The fastest way to make an AI product fragile is to give it more autonomy than the task requires. The second fastest is to force an open-ended task through a rigid chain that cannot adapt.
- known sequence
- predictable checks
- bounded exceptions
- runtime discovery
- tool feedback
- safe stopping conditions
Anthropic draws a useful line: workflows use predefined code paths to orchestrate models and tools, while agents dynamically decide how to use tools and complete the work. Both are agentic systems. They solve different shapes of uncertainty.
The difference is who controls the path
In a workflow, the product team owns the route. A request may be classified, sent through a sequence of prompts, checked, and either accepted or returned for revision. The model supplies judgment inside a structure the software defines.
In an agent, the model owns more of the route. It can inspect the environment, choose a tool, evaluate the result, revise its plan, and continue until it reaches a stopping condition or needs human input.
Where workflows win
Workflows are underrated because their control is visible. That visibility is a strength. They are easier to inspect, test, price, and explain. Prompt chaining can make each model call narrower. Routing can send distinct request types to specialized logic. Parallel steps can reduce latency or collect independent judgments.
A workflow is usually the better starting point when:
- the task has a stable sequence and a clear definition of done;
- you need predictable latency or cost;
- an intermediate artifact must pass a deterministic check;
- the system operates in a high-consequence environment; or
- the team does not yet have evaluation data for autonomous behavior.
For example, turning a meeting transcript into a product brief may be a chain: extract decisions, identify unresolved questions, draft requirements, then validate the document against a schema. There is no prize for letting an agent invent a new route every time.
Where agents earn autonomy
Agents become valuable when the route cannot be specified in advance. A coding task may touch one file or twenty. A research task may reveal that the original question is based on a false premise. A production incident may require inspecting logs, code, deployment history, and infrastructure in an order determined by each finding.

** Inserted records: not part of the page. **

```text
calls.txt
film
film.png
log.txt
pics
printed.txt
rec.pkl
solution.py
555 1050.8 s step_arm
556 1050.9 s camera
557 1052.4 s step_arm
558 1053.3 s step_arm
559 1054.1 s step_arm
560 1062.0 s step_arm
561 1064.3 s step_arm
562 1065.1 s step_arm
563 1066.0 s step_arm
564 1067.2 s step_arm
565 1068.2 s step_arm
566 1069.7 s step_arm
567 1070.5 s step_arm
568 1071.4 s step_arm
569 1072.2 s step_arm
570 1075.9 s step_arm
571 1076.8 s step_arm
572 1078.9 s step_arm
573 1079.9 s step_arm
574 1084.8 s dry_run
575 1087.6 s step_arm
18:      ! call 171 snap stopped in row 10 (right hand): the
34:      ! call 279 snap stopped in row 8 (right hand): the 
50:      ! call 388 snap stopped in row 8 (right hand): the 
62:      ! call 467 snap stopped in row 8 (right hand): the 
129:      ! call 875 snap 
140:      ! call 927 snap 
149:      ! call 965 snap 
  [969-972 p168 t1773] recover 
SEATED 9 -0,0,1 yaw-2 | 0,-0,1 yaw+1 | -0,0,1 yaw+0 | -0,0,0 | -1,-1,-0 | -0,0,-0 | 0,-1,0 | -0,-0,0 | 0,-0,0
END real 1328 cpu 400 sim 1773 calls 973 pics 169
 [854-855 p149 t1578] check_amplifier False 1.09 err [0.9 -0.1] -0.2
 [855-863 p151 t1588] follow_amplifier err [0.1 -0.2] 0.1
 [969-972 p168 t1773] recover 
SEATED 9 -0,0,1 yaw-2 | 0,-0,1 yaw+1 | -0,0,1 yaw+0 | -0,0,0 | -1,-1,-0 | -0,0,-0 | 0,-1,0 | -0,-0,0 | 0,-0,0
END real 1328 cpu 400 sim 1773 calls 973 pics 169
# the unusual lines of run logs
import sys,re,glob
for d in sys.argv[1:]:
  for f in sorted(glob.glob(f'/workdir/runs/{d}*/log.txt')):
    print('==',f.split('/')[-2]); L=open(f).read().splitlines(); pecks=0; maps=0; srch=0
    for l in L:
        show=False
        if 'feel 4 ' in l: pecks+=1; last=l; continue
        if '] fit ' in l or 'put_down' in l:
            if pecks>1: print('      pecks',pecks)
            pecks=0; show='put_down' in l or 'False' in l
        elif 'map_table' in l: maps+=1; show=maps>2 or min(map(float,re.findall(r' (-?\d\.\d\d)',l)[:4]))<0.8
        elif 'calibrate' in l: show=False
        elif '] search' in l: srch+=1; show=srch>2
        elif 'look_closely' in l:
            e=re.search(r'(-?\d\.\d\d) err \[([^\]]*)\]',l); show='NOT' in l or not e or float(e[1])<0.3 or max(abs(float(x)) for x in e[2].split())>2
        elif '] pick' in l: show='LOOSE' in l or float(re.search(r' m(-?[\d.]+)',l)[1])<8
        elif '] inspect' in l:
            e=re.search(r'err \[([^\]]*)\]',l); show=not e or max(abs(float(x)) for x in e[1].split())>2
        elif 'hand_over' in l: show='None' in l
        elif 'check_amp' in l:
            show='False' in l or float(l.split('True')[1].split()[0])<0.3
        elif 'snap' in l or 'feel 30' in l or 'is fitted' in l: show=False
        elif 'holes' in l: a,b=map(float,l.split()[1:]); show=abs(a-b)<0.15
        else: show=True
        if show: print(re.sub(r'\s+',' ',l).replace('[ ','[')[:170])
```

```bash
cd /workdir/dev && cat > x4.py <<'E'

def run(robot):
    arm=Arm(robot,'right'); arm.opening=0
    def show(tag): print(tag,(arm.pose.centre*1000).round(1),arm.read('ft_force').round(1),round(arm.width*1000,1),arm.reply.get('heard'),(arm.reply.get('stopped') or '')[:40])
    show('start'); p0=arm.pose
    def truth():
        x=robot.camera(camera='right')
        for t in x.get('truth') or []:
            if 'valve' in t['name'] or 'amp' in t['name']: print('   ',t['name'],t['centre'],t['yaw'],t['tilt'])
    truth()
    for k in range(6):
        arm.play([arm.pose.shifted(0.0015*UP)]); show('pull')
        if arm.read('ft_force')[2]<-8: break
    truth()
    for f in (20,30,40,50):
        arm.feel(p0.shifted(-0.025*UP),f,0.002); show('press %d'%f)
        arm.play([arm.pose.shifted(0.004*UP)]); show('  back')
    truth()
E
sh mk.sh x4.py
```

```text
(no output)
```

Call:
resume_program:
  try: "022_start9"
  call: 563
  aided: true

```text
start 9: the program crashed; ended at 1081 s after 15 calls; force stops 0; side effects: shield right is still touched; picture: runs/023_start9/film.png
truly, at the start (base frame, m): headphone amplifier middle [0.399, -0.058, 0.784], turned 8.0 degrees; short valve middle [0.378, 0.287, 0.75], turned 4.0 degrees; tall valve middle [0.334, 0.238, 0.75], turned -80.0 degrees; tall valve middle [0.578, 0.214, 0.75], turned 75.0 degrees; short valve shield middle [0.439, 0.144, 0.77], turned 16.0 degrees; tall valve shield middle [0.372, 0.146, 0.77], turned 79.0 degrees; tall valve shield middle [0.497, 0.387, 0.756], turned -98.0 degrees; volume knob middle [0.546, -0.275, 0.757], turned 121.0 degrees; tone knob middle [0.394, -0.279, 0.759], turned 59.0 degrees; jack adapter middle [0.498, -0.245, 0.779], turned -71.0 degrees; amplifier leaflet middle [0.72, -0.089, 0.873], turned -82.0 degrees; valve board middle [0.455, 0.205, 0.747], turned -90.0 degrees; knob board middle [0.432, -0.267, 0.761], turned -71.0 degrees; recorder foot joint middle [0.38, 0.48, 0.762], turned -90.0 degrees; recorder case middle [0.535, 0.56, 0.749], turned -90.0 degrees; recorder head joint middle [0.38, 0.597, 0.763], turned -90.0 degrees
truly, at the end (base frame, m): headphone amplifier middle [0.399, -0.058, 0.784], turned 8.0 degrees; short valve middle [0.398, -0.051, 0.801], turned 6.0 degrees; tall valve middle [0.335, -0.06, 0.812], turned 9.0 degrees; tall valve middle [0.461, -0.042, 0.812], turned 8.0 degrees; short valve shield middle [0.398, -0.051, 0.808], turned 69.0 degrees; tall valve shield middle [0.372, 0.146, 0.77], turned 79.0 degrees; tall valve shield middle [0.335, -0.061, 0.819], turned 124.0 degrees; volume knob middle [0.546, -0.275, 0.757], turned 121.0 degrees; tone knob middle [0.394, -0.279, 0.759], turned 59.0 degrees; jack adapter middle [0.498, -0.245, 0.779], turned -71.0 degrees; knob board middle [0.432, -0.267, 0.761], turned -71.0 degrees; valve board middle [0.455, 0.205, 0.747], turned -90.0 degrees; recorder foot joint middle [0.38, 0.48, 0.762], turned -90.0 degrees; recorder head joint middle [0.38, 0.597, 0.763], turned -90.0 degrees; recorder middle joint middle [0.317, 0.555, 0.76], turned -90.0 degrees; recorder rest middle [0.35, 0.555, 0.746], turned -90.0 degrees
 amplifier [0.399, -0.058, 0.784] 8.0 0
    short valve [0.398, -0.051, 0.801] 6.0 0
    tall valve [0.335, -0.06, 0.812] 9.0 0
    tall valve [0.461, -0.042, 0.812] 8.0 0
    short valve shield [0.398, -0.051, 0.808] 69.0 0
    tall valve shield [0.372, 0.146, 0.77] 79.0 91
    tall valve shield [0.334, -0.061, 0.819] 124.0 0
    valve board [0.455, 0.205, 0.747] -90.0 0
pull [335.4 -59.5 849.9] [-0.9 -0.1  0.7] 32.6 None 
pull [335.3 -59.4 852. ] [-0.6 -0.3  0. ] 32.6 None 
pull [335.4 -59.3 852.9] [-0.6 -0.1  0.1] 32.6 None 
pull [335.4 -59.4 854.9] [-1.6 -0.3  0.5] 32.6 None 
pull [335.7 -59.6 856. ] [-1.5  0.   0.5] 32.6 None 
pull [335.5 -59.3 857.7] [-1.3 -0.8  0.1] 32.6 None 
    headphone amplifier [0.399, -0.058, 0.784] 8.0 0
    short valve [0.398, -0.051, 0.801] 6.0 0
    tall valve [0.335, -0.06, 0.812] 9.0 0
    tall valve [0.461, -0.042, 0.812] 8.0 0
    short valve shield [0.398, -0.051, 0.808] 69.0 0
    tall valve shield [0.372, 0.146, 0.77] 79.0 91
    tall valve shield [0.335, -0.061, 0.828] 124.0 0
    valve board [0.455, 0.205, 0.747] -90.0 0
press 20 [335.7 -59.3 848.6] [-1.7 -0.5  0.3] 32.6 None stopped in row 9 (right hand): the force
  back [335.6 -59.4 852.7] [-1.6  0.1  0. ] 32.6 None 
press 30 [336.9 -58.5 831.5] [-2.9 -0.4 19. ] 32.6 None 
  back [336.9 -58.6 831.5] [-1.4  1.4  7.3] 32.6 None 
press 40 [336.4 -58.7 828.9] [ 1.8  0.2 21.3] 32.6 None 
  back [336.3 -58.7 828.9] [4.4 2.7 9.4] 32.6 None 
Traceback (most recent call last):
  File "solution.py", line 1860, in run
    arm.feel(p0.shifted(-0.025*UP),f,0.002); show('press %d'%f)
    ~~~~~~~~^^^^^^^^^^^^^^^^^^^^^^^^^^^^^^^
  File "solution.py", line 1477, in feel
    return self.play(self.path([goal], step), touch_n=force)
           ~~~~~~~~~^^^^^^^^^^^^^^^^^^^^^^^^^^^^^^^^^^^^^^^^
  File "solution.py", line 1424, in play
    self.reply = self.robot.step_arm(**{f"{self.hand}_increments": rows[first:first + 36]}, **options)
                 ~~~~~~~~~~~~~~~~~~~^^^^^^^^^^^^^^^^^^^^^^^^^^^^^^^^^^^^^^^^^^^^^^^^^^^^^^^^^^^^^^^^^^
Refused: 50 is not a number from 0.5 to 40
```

The agent loop works because the system receives ground truth from its tools and environment. It acts, reads the result, and adjusts. That makes tool quality, permissions, stopping conditions, and observability part of the product—not implementation detail.
Use an autonomy ladder
Do not jump from one prompt to an unconstrained agent. Move through a ladder and stop when the system can reliably own the outcome:
- Single call: one bounded transformation with a clear input and output.
- Workflow: several calls connected by code, checks, and routing.
- Tool-using loop: the model chooses among a small, well-defined toolset.
- Orchestrated agent: the system plans, delegates, and revises across a longer horizon.
At each step, compare the new architecture against the simpler baseline. Measure task completion, quality, cost, time, recoverability, and the amount of human correction. If complexity does not create a measurable gain, remove it.
Five questions before you choose
- Can we write the steps before the work begins?
- Does the environment provide reliable feedback after each action?
- Can we define a safe stopping condition?
- What happens when the model makes three plausible but wrong decisions in sequence?
- Do we have evaluations that measure the whole outcome, not just the final prose?
The right architecture is rarely the most autonomous one. It is the smallest system that can encounter the real world, make the necessary decisions, and still produce evidence that it did the job correctly.